Before this paper, Kaluginia Makarchenko, 1987 was known from a single species — K. lebetiformis, described from the Russian Far East, with additional records from South Korea. The holotype male of K. wangi was collected on 16 April 2021 by light trap near Dayuanyuan Drift in Wuyishan City, Fujian Province (27.877°N, 117.869°E, 490 m elevation); two paratype males came from Tianmu Mountain, Hangzhou, Zhejiang (30.344°N, 119.459°E, 459 m elevation), collected on 20 April 2024. Type specimens are deposited at Taizhou University. Adults are dark brown to black, 2.6–2.97 mm body length, with wings 1.70–2.48 mm. Molecular phylogenies from five gene markers (18S, 28S, CAD, COI-5p, COI-3p) support K. wangi as the sister species of K. lebetiformis with high confidence. 5
The paper's subtitle is "Lessons from the slide preparation" — the authors found that the holotype's gonostylus (a genital appendage used to identify chironomid species) looked bifurcate under one mounting technique, but after re-processing the slide the structure resolved into its actual form: broad anteriorly, narrow posteriorly, and twisted. Wang, Song, Liu, and Qi (all Taizhou University) conclude that "variations in slide-mounting techniques can produce morphological artifacts, thereby directly affecting taxonomic conclusions," and recommend combined morphological and molecular cross-validation for genera with fine genital structures. 5 No IUCN assessment.
Four ostracod genera leave the sea — Bacalar lake as a brackish-to-freshwater crossing point
A single paper in European Journal of Taxonomy 1064 — by Laura Macario-González (Tecnológico Nacional de México / IT de la Zona Maya) and Sergio Cohuo (IT de Chetumal), with co-authors Manuel Elías-Gutiérrez and Héctor Ortiz-León — describes 5 new ostracod species (class Ostracoda) from the Bacalar hydrological system in Quintana Roo, Mexico. 6 Four of those five species represent the first freshwater records for their respective genera, all of which were previously known only from estuarine or marine environments.
Bacalar is a chain of oligotrophic lakes in the southern Yucatán Peninsula, separated from the Caribbean coast by a narrow strip of land. The water's high carbonate conductivity appears to provide the ecological conditions that allow marine-affinity ostracods to persist in a technically freshwater system.
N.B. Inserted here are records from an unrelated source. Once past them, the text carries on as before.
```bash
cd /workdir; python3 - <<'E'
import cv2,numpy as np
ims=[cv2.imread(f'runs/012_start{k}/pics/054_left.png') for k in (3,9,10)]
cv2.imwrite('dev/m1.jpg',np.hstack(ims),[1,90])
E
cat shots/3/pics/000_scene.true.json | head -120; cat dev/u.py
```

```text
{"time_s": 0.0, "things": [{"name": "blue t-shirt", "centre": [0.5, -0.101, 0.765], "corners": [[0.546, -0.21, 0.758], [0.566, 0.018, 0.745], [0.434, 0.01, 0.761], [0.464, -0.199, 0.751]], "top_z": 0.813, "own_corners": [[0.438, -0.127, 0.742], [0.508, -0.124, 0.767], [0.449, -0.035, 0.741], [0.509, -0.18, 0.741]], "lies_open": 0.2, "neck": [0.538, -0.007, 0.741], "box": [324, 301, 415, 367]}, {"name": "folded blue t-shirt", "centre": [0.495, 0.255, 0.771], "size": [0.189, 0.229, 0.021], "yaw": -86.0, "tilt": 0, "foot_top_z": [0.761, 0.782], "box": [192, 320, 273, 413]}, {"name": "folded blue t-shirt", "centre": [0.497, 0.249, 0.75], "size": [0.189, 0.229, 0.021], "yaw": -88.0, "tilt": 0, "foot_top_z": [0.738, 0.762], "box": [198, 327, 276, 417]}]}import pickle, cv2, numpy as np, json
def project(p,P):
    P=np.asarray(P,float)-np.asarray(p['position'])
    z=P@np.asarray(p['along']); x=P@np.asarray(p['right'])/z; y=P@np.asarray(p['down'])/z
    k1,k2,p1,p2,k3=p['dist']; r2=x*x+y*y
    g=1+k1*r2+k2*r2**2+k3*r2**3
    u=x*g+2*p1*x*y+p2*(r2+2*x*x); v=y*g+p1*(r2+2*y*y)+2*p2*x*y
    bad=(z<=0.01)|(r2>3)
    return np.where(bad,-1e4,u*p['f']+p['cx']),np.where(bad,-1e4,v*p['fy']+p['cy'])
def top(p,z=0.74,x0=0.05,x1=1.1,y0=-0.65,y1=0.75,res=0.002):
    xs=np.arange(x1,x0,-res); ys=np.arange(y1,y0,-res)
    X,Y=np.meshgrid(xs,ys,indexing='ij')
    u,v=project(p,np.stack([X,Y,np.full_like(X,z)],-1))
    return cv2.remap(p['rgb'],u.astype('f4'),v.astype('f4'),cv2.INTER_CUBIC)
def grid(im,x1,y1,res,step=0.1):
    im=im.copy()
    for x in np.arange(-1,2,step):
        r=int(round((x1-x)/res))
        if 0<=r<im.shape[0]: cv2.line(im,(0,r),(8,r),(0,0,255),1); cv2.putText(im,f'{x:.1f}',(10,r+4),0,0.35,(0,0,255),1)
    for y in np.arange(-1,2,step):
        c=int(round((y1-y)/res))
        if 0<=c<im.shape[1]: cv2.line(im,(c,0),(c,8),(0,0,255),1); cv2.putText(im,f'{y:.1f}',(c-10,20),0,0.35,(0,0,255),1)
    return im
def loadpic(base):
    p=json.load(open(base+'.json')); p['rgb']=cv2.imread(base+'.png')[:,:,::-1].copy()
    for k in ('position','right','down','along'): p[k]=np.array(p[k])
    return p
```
The authors note that Thalassocypria, Dolerocypria, Perissocythere, and Cyprideis have all appeared consistently in Bacalar over more than a decade of surveys, indicating successful naturalization rather than transient strays. 6
The five new species, all named in Mayan:
- Cypris nicte Macario-González & Cohuo — Cyprididae; shell length 1,518 ± 125 µm; only females known from the type series. Nicte is Mayan for "flower," referring to Plumeria rubra. Type locality: a seasonal pool near Laguna La Sabana, Chetumal (18°51′N, 88°35′W, 7 m elevation). 6
- Pseudocandona tzabek Macario-González & Cohuo — Candonidae; subtrapezoid, smooth shell, male 789 µm. Tzabek is Mayan for "star cluster" (the Pleiades), proposed by a local student in a naming contest. Type locality: Laguna Chacchoben (19°03′N, 88°18′W, 4 m). 6
- Thalassocypria zazilha Macario-González & Cohuo — first freshwater record for Thalassocypria (6 previously known species, all estuarine or marine); shell <700 µm. Zazil-ha is Mayan for "clear water," referencing Bacalar's oligotrophic quality. Type locality: Bacalar Lake. 6
- Dolerocypria maanik Macario-González & Cohuo — first freshwater record for Dolerocypria (~10 previously known species, all marine/estuarine); shell <650 µm, slender trapezoidal. Maanik is Mayan for "very important," referring to the ecological significance of the sea-to-lake transition. Type locality: Laguna Milagros (18°51′N, 88°42′W, 6 m). 6
- Cyprideis ichkabal Macario-González & Cohuo — first record of Cyprideis in the Bacalar freshwater system; shell >900 µm; pronounced sexual dimorphism — females bear 4–5 nodose knobs on the shell surface, males have none. Ichkabal is the name of an ancient Mayan city near Bacalar Lake, meaning "place within the lowlands." Type locality: Bacalar Lake. 6
None of the five species has been IUCN-assessed. Cypris nicte is known only from females; males have not yet been found.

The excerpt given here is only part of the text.